Investigating ion channels using computational methods

Ion channels are of enormous biological importance and are also susceptible to extraordinarily precise measures of function and mechanism, based on to patch clamp technology. The richness of functional data makes ion channels excellent prototype proteins for the development of computational methods for understanding the relationships between macromolecular sequence, structure, and function. In this chapter we outline the overall strategy that is emerging for analyzing and simulating channel structure and function. The essence of the strategy is to describe the channel in a hierarchy of levels of coarse graining, with the appropriate simulation method at each level, and to connect the levels by statistical mechanical theory. We illustrate this strategy with two examples from our laboratory in which we are able to successfully predict the channel permeability directly from the structure; water permeation in gramicidin and potassium permeability in the KcsA ion channel. Remarkably, the detailed simulations of the permeant motions in the channel reveal knock-on, knock-off mechanisms for permeation that resemble simplified models used by channel biophysicists for years in the absence of structural data on the channels.

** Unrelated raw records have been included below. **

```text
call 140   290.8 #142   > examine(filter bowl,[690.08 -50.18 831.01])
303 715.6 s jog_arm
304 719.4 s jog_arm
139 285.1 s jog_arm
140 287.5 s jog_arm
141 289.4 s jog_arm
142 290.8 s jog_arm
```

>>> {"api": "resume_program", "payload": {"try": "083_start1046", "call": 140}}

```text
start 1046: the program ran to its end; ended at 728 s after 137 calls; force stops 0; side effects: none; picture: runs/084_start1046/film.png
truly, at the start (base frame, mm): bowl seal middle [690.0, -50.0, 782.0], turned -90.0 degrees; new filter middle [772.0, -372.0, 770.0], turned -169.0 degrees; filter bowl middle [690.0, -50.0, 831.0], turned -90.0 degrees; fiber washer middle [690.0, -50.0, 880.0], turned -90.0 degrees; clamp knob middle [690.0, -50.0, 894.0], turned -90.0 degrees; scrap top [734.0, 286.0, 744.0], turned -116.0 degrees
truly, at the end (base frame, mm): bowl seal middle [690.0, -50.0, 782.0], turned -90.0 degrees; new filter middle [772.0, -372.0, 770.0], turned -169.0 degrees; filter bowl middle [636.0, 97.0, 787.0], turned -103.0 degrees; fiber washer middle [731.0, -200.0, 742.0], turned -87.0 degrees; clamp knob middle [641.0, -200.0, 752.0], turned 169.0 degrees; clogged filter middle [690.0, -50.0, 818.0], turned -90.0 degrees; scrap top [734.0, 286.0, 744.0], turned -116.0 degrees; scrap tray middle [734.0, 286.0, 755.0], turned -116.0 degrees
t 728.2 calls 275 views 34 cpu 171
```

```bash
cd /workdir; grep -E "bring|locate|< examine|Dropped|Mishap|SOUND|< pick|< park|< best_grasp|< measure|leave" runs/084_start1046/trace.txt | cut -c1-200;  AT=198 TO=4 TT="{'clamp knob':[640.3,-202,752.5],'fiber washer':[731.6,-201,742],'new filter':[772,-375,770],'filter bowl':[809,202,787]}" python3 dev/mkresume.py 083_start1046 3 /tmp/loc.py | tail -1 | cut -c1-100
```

In addition to simulation and statistical mechanics, bioinformatics is also emerging as a useful computational approach for understanding ion channels. The first task in this effort is to develop a sound classification system for channels, including channel-specific rules for inferring similarities and differences in channel sequences. Once this is done, the classification scheme can be used as a context for inferring functional attributes and structural motifs from channel sequence data.